To uncover the answer, the team used a technique called gene knockdown, which turns down a gene's ability to express itself. They did this for every single different DNA repair or processing protein in the human genome – 2,015 proteins in total.

Then they used green fluorescent protein markers to identify cells containing the desired edits, either C to T mutations or the UNG-affected C to G edits, while discarding the UNG-affected edits they didn't want.

They did this work using a CRISPRi screen, which takes a guide RNA to a gene of interest and reduces its expression. Komor's CRISPRi cells had two guide RNAs - one to activate the fluorescent protein maker with the CBE and one directed to knock down the specific repair protein. All told, Komor had a library of around 12,000 different guide RNA combinations for the CRISPRi screen.

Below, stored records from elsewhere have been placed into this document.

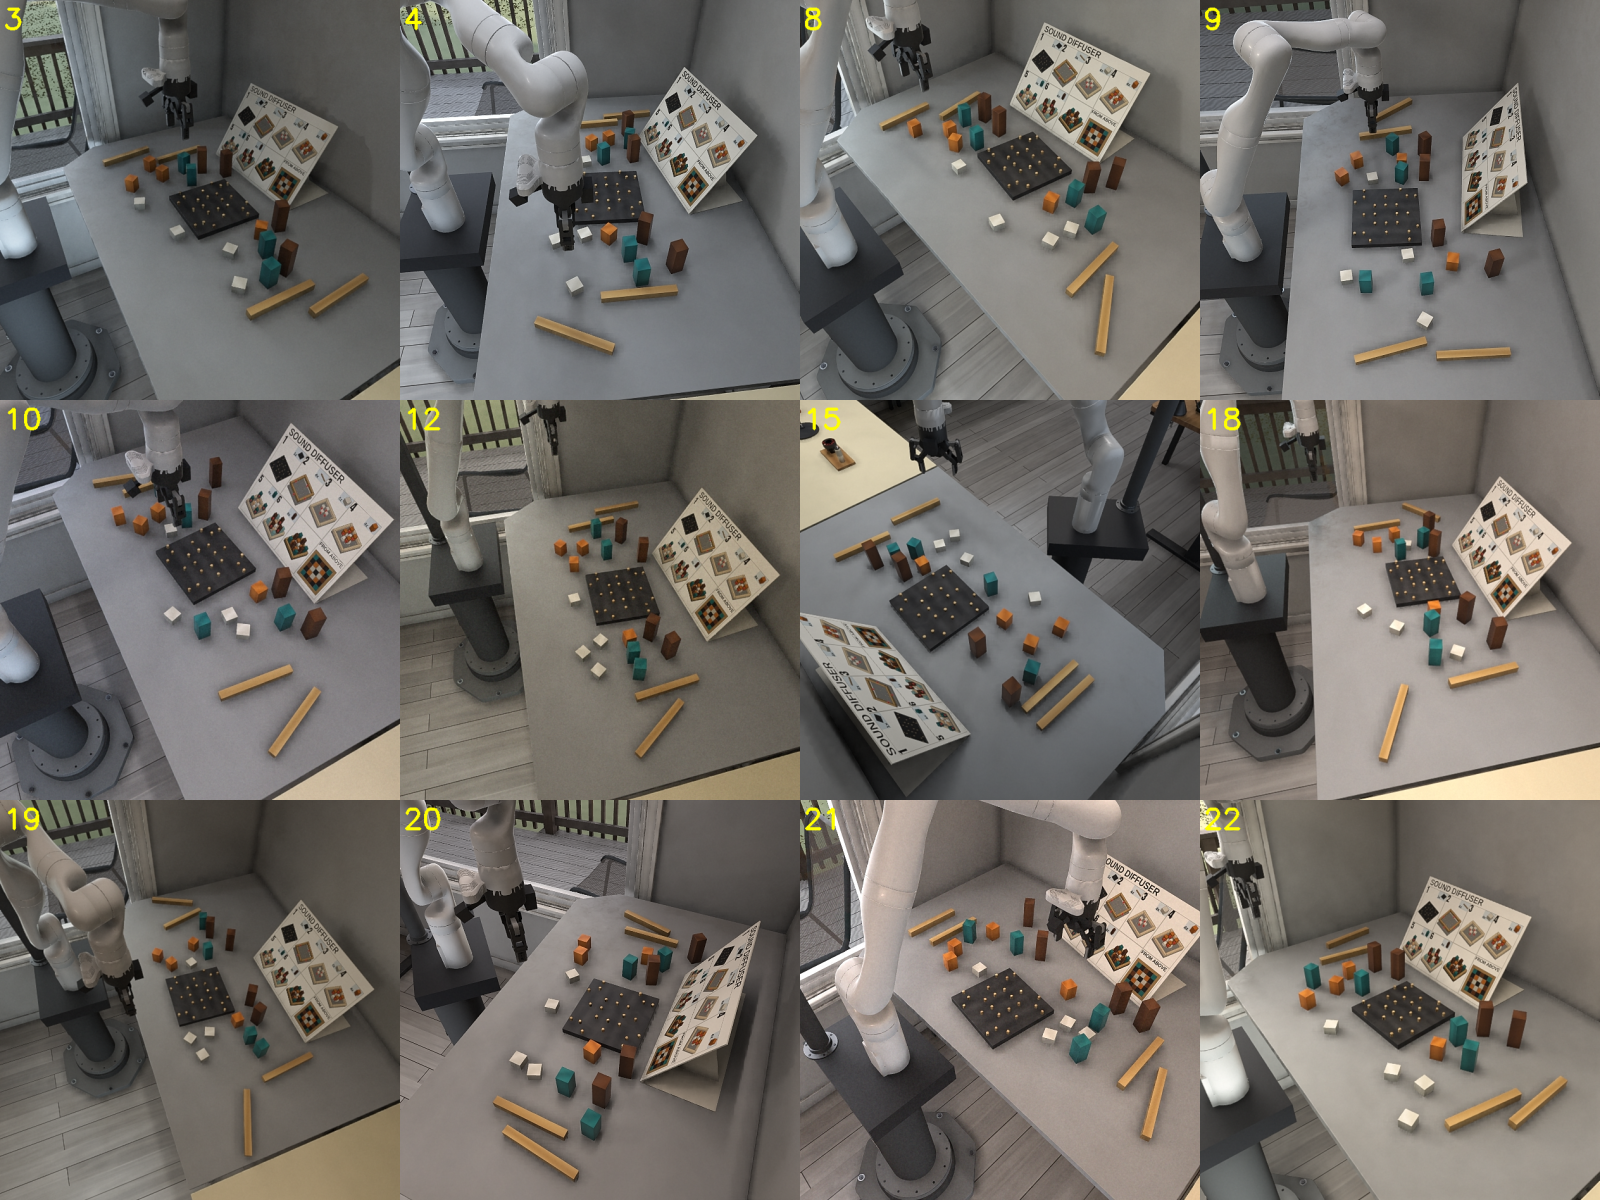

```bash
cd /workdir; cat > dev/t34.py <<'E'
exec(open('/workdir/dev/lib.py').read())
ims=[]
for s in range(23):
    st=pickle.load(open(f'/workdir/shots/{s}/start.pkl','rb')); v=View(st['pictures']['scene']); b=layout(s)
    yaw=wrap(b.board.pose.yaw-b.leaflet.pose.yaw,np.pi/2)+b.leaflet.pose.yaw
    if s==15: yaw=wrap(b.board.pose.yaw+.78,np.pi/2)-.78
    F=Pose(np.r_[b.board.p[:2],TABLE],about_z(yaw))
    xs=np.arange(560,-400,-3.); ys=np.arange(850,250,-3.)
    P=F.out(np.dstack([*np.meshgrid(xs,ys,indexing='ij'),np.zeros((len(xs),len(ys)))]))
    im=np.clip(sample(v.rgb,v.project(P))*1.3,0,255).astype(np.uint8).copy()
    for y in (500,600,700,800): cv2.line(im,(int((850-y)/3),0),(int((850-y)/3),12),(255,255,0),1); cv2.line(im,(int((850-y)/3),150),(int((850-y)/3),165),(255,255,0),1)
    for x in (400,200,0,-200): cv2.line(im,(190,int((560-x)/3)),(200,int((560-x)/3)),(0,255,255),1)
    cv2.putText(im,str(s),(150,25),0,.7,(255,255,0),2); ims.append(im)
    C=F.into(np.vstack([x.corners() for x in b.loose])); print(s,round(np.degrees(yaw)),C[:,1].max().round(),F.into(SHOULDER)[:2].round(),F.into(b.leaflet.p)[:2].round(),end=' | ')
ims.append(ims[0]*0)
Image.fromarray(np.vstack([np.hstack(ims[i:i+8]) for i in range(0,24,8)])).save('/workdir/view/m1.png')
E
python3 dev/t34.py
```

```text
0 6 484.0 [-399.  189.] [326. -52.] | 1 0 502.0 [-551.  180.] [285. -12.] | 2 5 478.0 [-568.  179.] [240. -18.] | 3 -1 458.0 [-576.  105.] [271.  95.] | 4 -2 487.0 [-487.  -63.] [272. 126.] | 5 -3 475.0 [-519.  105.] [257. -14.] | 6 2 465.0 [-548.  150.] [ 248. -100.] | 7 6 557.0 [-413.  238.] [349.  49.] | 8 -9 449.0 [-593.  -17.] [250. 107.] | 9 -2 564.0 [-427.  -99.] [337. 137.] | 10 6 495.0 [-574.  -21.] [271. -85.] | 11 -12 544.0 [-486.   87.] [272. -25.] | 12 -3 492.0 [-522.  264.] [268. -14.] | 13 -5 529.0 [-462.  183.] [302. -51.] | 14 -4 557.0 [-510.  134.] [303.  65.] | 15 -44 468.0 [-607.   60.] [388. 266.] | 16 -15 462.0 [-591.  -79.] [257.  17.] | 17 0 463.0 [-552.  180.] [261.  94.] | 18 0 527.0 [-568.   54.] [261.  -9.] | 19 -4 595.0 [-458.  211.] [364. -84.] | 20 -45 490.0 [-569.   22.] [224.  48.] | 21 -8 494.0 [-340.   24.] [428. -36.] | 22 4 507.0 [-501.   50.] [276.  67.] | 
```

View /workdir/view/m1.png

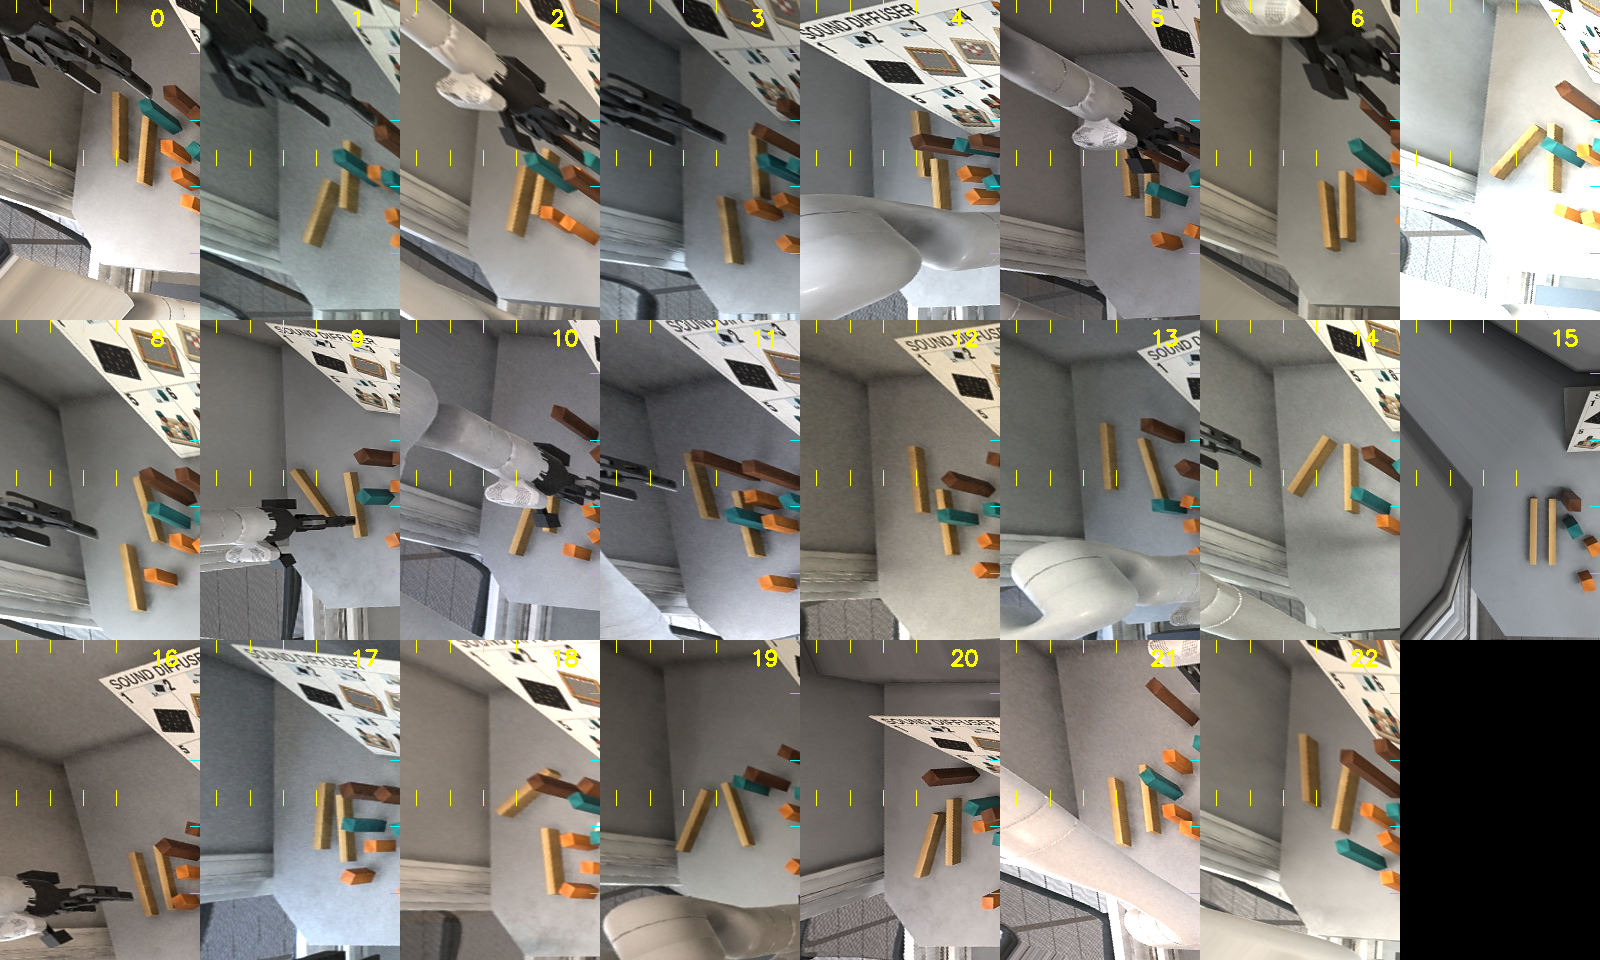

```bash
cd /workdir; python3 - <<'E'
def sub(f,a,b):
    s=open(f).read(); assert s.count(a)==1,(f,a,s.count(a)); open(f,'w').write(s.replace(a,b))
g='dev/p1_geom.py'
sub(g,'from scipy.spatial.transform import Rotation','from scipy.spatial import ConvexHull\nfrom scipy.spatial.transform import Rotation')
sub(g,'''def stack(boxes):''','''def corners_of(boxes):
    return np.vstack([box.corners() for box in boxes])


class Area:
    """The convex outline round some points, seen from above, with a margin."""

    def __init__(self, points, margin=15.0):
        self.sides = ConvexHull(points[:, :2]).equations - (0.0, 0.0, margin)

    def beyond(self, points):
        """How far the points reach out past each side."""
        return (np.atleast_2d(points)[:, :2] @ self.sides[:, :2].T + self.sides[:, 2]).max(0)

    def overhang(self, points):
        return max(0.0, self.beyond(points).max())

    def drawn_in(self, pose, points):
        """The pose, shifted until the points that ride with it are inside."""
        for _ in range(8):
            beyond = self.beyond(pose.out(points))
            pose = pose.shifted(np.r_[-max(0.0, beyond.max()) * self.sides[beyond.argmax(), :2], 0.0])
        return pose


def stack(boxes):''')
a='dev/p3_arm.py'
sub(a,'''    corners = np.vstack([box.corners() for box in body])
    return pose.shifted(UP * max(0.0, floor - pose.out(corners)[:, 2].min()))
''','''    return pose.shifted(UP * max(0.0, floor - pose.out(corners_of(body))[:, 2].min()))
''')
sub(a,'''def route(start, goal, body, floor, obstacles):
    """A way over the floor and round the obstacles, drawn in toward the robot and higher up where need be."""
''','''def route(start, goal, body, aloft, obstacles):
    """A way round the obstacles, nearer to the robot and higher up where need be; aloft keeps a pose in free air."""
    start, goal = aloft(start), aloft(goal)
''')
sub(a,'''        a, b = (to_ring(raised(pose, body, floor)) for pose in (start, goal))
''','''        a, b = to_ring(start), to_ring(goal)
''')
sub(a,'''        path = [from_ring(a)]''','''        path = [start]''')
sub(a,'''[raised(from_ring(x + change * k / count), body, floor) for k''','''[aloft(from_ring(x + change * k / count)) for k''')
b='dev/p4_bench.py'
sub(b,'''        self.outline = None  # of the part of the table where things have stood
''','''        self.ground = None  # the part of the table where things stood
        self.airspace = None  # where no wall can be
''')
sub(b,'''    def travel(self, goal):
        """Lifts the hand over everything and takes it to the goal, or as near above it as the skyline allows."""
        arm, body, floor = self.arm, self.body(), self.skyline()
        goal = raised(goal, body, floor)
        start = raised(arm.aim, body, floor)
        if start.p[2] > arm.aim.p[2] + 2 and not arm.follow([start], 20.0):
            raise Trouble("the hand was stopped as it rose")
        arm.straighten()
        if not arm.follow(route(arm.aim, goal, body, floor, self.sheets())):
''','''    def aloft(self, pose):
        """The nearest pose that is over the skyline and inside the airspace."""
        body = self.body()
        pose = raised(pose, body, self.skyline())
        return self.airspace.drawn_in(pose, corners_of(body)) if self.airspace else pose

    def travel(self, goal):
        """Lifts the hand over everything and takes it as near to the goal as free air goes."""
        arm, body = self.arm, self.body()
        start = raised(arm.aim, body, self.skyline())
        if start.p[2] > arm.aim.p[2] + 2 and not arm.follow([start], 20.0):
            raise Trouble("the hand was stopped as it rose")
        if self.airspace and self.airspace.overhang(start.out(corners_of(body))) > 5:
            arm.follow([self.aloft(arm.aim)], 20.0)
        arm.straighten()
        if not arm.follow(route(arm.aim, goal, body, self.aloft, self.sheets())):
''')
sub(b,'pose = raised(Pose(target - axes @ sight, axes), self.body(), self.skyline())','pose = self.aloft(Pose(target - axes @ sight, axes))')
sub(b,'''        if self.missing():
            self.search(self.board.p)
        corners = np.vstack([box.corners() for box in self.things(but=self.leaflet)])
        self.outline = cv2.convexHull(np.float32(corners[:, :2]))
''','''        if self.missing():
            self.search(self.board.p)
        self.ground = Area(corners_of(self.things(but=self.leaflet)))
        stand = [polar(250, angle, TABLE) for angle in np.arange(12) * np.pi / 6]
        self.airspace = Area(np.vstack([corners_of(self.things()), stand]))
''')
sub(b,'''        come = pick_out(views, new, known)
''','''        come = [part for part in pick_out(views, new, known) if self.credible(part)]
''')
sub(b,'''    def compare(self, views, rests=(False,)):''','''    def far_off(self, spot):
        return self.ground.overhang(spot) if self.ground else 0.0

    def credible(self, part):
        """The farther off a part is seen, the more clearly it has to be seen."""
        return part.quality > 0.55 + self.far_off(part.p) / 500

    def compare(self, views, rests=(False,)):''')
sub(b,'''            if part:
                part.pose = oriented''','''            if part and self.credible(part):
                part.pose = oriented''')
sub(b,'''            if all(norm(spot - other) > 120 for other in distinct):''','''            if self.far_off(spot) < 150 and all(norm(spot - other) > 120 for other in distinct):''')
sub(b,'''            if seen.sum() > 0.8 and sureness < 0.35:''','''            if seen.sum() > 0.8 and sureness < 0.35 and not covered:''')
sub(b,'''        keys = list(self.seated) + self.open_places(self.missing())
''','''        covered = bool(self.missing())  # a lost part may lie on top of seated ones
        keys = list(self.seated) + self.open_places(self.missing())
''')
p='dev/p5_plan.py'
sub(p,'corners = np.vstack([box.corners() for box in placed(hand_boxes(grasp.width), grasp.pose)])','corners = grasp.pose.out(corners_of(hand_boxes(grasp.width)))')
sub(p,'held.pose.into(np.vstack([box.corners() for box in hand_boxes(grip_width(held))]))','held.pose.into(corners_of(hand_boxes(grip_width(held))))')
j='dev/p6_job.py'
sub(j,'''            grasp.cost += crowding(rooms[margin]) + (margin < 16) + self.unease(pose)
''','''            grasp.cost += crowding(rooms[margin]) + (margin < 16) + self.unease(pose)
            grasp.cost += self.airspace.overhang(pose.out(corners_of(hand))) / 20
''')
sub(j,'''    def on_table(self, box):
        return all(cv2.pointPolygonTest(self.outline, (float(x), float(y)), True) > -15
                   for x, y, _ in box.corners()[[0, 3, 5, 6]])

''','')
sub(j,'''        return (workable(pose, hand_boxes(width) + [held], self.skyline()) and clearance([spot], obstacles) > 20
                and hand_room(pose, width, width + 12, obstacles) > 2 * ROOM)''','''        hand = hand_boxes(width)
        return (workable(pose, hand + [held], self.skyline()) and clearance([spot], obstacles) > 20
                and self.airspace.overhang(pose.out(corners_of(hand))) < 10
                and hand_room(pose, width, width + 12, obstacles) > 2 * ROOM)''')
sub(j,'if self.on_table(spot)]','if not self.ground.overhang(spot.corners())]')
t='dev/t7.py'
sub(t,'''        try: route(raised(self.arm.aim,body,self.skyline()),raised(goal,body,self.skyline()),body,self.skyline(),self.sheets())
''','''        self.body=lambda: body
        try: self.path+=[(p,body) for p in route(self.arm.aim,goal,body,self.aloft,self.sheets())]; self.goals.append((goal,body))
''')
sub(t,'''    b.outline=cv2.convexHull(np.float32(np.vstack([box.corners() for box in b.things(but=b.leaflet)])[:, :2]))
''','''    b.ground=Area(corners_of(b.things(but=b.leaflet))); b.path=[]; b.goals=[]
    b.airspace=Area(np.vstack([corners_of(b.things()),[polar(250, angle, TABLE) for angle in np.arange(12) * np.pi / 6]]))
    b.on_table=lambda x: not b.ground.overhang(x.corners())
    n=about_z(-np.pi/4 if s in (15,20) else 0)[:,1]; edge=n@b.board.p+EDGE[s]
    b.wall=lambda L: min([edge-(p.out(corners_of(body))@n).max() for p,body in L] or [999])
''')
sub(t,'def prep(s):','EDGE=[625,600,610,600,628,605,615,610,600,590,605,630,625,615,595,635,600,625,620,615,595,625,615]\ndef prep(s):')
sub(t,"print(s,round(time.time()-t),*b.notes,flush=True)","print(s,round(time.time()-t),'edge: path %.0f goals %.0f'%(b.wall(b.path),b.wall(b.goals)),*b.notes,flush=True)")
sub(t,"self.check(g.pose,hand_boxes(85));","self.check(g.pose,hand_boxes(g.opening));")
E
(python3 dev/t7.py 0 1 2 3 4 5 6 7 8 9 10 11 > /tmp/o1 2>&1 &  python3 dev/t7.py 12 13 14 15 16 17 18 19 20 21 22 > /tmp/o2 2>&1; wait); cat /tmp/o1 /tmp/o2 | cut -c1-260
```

Once they collected all the cells that had fluoresced green, they sequenced the guide RNAs to see which genes were knocked down (and therefore their expression was detrimental to base editing).

They discovered that a ligase called Lig3 inhibited base editing. Ligases attached the ends of broken DNA strands back together and when Lig3 was present, CBE editing was lower.

"We think that the Lig3 can sneak in and seal that nick back together. Then we don't have a chance for that uracil to be turned into a thymine anymore," stated Komor. "It's like the Lig3 is working against us."

They also found a repair pathway called mismatch repair that actually helped cytosine base editing. The MutS-alpha protein complex, a component of mismatch repair, is composed of two proteins and is expressed throughout a cell's lifetime. When it was knocked down, conversions of C to T dropped. Komor thinks it's because MutS-alpha recognizes the uracil intermediate and helps convert it to thymine.

Why all the fuss? If the tool works, does it matter why? Yes, says Komor.

"These base editing tools are good, but they're not perfect," she stated. "If we can better understand how they're functioning in the cell, that will help us understand how we can improve their efficiency or even create new types of base editors."

Komor also notes that it's important to understand how these tools work for safety reasons. Does base editing activate an unforeseen cellular response? Is there DNA damage or cell death? The more we know about the mechanisms of the base editors and how cells respond, the better positioned we are to observe and stop unintended consequences.

"That's one of the reasons this work was supported by the National Science Foundation. This is basic science - understanding why things are the way they are and how they function in certain environments," Komor said.

Often it takes decades to see the real-world impact of basic science research, but Komor's base editing techniques were being deployed in hospitals in much shorter time. She notes that, to date, at least 10 people have been saved using CBE. Additionally, there are several clinical trials underway, meaning it's likely that number will increase greatly in the coming years.

This research was supported, in part, by the National Science Foundation (MCB-2048207), the National Institutes of Health (T32GM146648) and the Research Corporation for Science Advancement through the Cottrell Fellowship (27975).